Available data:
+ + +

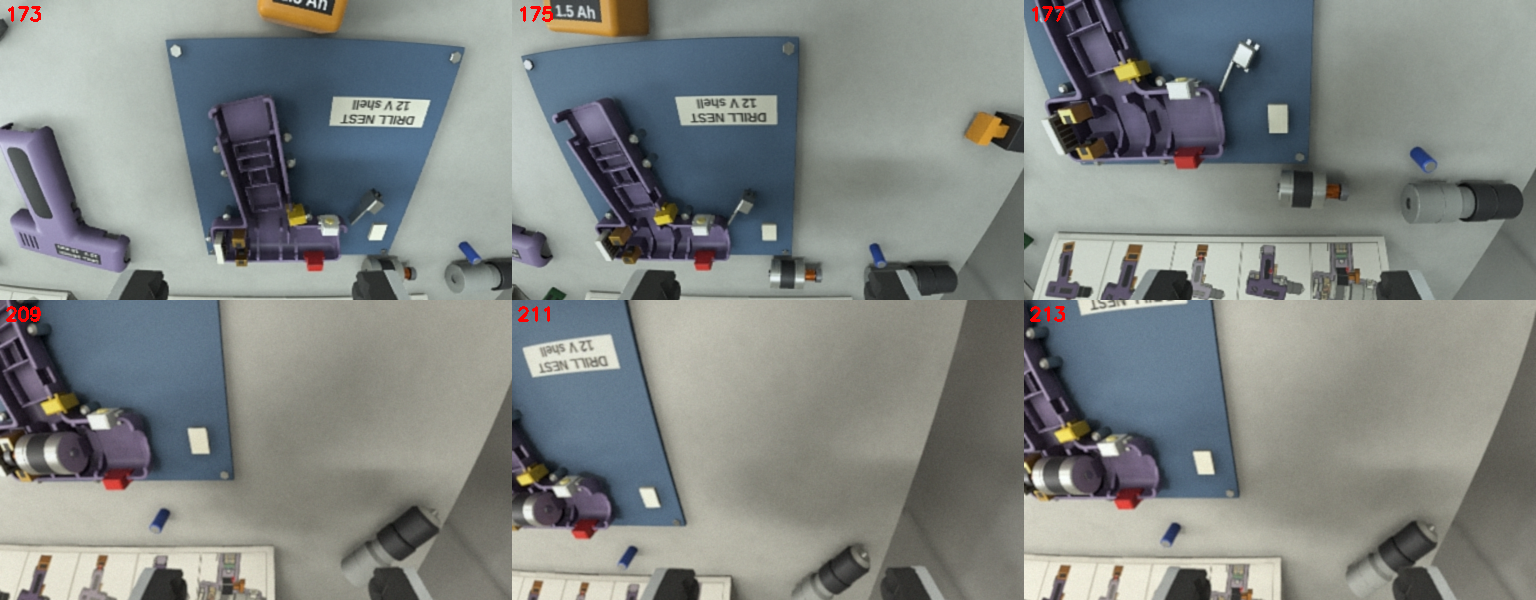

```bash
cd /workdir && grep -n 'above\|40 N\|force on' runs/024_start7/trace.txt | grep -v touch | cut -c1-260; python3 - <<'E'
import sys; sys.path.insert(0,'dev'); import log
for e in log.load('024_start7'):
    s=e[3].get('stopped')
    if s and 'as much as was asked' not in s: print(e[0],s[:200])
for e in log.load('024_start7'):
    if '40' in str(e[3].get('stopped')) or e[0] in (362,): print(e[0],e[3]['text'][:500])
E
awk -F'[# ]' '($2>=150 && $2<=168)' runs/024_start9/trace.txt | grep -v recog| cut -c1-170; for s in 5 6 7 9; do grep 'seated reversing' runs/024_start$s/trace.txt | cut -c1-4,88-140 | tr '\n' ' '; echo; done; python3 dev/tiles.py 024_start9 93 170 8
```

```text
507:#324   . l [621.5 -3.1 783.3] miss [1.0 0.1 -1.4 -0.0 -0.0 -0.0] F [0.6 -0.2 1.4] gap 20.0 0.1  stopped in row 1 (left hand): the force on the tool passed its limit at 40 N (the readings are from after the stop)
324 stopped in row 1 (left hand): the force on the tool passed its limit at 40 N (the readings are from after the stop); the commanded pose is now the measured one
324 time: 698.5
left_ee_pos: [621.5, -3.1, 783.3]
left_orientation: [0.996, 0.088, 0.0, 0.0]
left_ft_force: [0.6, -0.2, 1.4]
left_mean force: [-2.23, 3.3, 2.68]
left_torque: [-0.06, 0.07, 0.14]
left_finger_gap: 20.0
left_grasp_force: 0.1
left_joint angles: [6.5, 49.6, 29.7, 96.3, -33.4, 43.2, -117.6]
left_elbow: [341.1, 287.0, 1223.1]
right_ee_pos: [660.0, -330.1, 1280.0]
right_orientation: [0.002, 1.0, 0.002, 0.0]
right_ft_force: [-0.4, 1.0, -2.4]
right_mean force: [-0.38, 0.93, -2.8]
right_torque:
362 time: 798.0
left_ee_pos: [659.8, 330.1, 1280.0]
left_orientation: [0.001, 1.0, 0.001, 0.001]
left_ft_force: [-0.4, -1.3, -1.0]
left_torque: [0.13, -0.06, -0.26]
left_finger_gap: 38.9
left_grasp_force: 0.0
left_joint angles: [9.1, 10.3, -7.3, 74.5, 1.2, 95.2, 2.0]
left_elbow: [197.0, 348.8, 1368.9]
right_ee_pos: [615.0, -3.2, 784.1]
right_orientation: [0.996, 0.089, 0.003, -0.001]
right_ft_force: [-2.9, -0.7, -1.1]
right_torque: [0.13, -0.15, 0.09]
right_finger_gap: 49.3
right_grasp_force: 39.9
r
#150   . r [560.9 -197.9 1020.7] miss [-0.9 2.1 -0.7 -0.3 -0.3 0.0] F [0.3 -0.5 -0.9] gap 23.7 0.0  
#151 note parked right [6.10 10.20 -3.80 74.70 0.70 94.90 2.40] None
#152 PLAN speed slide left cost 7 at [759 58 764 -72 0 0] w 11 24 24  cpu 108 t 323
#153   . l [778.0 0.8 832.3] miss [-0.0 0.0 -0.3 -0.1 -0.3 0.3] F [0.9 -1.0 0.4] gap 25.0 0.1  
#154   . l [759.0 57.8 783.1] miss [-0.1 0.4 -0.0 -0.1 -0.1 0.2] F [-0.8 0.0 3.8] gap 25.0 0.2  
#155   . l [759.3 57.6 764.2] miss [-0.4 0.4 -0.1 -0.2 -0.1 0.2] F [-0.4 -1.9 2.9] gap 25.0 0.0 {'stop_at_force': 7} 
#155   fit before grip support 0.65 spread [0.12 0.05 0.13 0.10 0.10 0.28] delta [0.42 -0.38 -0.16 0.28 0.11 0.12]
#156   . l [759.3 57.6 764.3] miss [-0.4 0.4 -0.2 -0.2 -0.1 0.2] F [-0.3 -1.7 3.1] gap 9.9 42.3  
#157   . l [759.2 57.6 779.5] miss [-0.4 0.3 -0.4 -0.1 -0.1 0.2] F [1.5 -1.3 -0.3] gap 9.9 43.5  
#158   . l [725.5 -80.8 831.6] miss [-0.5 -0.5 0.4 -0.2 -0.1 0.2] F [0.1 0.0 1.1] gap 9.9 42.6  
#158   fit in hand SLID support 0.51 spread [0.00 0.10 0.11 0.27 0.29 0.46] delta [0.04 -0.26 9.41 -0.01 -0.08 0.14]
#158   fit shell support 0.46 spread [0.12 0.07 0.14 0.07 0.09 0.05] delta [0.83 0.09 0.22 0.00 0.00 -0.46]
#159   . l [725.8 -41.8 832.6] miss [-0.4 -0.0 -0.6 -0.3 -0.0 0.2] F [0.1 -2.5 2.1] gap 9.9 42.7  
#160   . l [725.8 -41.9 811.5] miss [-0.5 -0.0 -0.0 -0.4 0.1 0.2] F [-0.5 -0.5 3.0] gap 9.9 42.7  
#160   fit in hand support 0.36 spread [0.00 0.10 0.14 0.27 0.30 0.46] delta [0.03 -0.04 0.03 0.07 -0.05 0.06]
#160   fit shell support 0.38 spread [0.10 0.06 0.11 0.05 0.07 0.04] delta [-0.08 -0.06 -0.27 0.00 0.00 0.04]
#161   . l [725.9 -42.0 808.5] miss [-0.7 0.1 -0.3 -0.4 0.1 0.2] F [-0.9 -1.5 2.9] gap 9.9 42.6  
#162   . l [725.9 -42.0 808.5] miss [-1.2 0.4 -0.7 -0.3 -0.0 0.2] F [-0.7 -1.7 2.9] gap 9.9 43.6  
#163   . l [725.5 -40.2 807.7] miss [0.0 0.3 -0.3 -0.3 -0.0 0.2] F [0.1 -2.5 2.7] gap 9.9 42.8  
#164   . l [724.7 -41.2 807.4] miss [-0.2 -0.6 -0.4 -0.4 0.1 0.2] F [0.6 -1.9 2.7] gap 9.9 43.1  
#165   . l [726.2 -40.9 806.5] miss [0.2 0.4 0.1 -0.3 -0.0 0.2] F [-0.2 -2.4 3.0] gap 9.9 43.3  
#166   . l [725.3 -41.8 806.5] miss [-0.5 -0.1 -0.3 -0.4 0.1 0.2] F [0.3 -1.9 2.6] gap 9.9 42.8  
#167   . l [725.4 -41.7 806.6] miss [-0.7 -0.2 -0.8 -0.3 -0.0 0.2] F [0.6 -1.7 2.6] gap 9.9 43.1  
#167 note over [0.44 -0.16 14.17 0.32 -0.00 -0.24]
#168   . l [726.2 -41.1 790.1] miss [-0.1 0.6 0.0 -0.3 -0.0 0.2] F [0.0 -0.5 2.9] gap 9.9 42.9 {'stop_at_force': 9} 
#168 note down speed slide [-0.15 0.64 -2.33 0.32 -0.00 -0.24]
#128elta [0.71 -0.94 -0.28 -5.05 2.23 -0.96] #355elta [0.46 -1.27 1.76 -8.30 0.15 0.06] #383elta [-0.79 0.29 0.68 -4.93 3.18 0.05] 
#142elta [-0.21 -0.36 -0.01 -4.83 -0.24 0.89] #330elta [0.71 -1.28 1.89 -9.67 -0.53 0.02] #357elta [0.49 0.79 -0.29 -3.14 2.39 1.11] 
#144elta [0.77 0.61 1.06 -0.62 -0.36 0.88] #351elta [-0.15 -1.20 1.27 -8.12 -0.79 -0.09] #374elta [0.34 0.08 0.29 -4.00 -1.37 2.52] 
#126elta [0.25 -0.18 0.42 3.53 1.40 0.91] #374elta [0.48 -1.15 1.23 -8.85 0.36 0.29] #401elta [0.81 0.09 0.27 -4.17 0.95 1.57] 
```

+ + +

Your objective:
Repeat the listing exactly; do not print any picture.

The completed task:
```bash
cd /workdir && grep -n 'above\|40 N\|force on' runs/024_start7/trace.txt | grep -v touch | cut -c1-260; python3 - <<'E'
import sys; sys.path.insert(0,'dev'); import log
for e in log.load('024_start7'):
    s=e[3].get('stopped')
    if s and 'as much as was asked' not in s: print(e[0],s[:200])
for e in log.load('024_start7'):
    if '40' in str(e[3].get('stopped')) or e[0] in (362,): print(e[0],e[3]['text'][:500])
E
awk -F'[# ]' '($2>=150 && $2<=168)' runs/024_start9/trace.txt | grep -v recog| cut -c1-170; for s in 5 6 7 9; do grep 'seated reversing' runs/024_start$s/trace.txt | cut -c1-4,88-140 | tr '\n' ' '; echo; done; python3 dev/tiles.py 024_start9 93 170 8
```

```text
507:#324   . l [621.5 -3.1 783.3] miss [1.0 0.1 -1.4 -0.0 -0.0 -0.0] F [0.6 -0.2 1.4] gap 20.0 0.1  stopped in row 1 (left hand): the force on the tool passed its limit at 40 N (the readings are from after the stop)
324 stopped in row 1 (left hand): the force on the tool passed its limit at 40 N (the readings are from after the stop); the commanded pose is now the measured one
324 time: 698.5
left_ee_pos: [621.5, -3.1, 783.3]
left_orientation: [0.996, 0.088, 0.0, 0.0]
left_ft_force: [0.6, -0.2, 1.4]
left_mean force: [-2.23, 3.3, 2.68]
left_torque: [-0.06, 0.07, 0.14]
left_finger_gap: 20.0
left_grasp_force: 0.1
left_joint angles: [6.5, 49.6, 29.7, 96.3, -33.4, 43.2, -117.6]
left_elbow: [341.1, 287.0, 1223.1]
right_ee_pos: [660.0, -330.1, 1280.0]
right_orientation: [0.002, 1.0, 0.002, 0.0]
right_ft_force: [-0.4, 1.0, -2.4]
right_mean force: [-0.38, 0.93, -2.8]
right_torque:
362 time: 798.0
left_ee_pos: [659.8, 330.1, 1280.0]
left_orientation: [0.001, 1.0, 0.001, 0.001]
left_ft_force: [-0.4, -1.3, -1.0]
left_torque: [0.13, -0.06, -0.26]
left_finger_gap: 38.9
left_grasp_force: 0.0
left_joint angles: [9.1, 10.3, -7.3, 74.5, 1.2, 95.2, 2.0]
left_elbow: [197.0, 348.8, 1368.9]
right_ee_pos: [615.0, -3.2, 784.1]
right_orientation: [0.996, 0.089, 0.003, -0.001]
right_ft_force: [-2.9, -0.7, -1.1]
right_torque: [0.13, -0.15, 0.09]
right_finger_gap: 49.3
right_grasp_force: 39.9
r
#150   . r [560.9 -197.9 1020.7] miss [-0.9 2.1 -0.7 -0.3 -0.3 0.0] F [0.3 -0.5 -0.9] gap 23.7 0.0  
#151 note parked right [6.10 10.20 -3.80 74.70 0.70 94.90 2.40] None
#152 PLAN speed slide left cost 7 at [759 58 764 -72 0 0] w 11 24 24  cpu 108 t 323
#153   . l [778.0 0.8 832.3] miss [-0.0 0.0 -0.3 -0.1 -0.3 0.3] F [0.9 -1.0 0.4] gap 25.0 0.1  
#154   . l [759.0 57.8 783.1] miss [-0.1 0.4 -0.0 -0.1 -0.1 0.2] F [-0.8 0.0 3.8] gap 25.0 0.2  
#155   . l [759.3 57.6 764.2] miss [-0.4 0.4 -0.1 -0.2 -0.1 0.2] F [-0.4 -1.9 2.9] gap 25.0 0.0 {'stop_at_force': 7} 
#155   fit before grip support 0.65 spread [0.12 0.05 0.13 0.10 0.10 0.28] delta [0.42 -0.38 -0.16 0.28 0.11 0.12]
#156   . l [759.3 57.6 764.3] miss [-0.4 0.4 -0.2 -0.2 -0.1 0.2] F [-0.3 -1.7 3.1] gap 9.9 42.3  
#157   . l [759.2 57.6 779.5] miss [-0.4 0.3 -0.4 -0.1 -0.1 0.2] F [1.5 -1.3 -0.3] gap 9.9 43.5  
#158   . l [725.5 -80.8 831.6] miss [-0.5 -0.5 0.4 -0.2 -0.1 0.2] F [0.1 0.0 1.1] gap 9.9 42.6  
#158   fit in hand SLID support 0.51 spread [0.00 0.10 0.11 0.27 0.29 0.46] delta [0.04 -0.26 9.41 -0.01 -0.08 0.14]
#158   fit shell support 0.46 spread [0.12 0.07 0.14 0.07 0.09 0.05] delta [0.83 0.09 0.22 0.00 0.00 -0.46]
#159   . l [725.8 -41.8 832.6] miss [-0.4 -0.0 -0.6 -0.3 -0.0 0.2] F [0.1 -2.5 2.1] gap 9.9 42.7  
#160   . l [725.8 -41.9 811.5] miss [-0.5 -0.0 -0.0 -0.4 0.1 0.2] F [-0.5 -0.5 3.0] gap 9.9 42.7  
#160   fit in hand support 0.36 spread [0.00 0.10 0.14 0.27 0.30 0.46] delta [0.03 -0.04 0.03 0.07 -0.05 0.06]
#160   fit shell support 0.38 spread [0.10 0.06 0.11 0.05 0.07 0.04] delta [-0.08 -0.06 -0.27 0.00 0.00 0.04]
#161   . l [725.9 -42.0 808.5] miss [-0.7 0.1 -0.3 -0.4 0.1 0.2] F [-0.9 -1.5 2.9] gap 9.9 42.6  
#162   . l [725.9 -42.0 808.5] miss [-1.2 0.4 -0.7 -0.3 -0.0 0.2] F [-0.7 -1.7 2.9] gap 9.9 43.6  
#163   . l [725.5 -40.2 807.7] miss [0.0 0.3 -0.3 -0.3 -0.0 0.2] F [0.1 -2.5 2.7] gap 9.9 42.8  
#164   . l [724.7 -41.2 807.4] miss [-0.2 -0.6 -0.4 -0.4 0.1 0.2] F [0.6 -1.9 2.7] gap 9.9 43.1  
#165   . l [726.2 -40.9 806.5] miss [0.2 0.4 0.1 -0.3 -0.0 0.2] F [-0.2 -2.4 3.0] gap 9.9 43.3  
#166   . l [725.3 -41.8 806.5] miss [-0.5 -0.1 -0.3 -0.4 0.1 0.2] F [0.3 -1.9 2.6] gap 9.9 42.8  
#167   . l [725.4 -41.7 806.6] miss [-0.7 -0.2 -0.8 -0.3 -0.0 0.2] F [0.6 -1.7 2.6] gap 9.9 43.1  
#167 note over [0.44 -0.16 14.17 0.32 -0.00 -0.24]
#168   . l [726.2 -41.1 790.1] miss [-0.1 0.6 0.0 -0.3 -0.0 0.2] F [0.0 -0.5 2.9] gap 9.9 42.9 {'stop_at_force': 9} 
#168 note down speed slide [-0.15 0.64 -2.33 0.32 -0.00 -0.24]
#128elta [0.71 -0.94 -0.28 -5.05 2.23 -0.96] #355elta [0.46 -1.27 1.76 -8.30 0.15 0.06] #383elta [-0.79 0.29 0.68 -4.93 3.18 0.05] 
#142elta [-0.21 -0.36 -0.01 -4.83 -0.24 0.89] #330elta [0.71 -1.28 1.89 -9.67 -0.53 0.02] #357elta [0.49 0.79 -0.29 -3.14 2.39 1.11] 
#144elta [0.77 0.61 1.06 -0.62 -0.36 0.88] #351elta [-0.15 -1.20 1.27 -8.12 -0.79 -0.09] #374elta [0.34 0.08 0.29 -4.00 -1.37 2.52] 
#126elta [0.25 -0.18 0.42 3.53 1.40 0.91] #374elta [0.48 -1.15 1.23 -8.85 0.36 0.29] #401elta [0.81 0.09 0.27 -4.17 0.95 1.57] 
```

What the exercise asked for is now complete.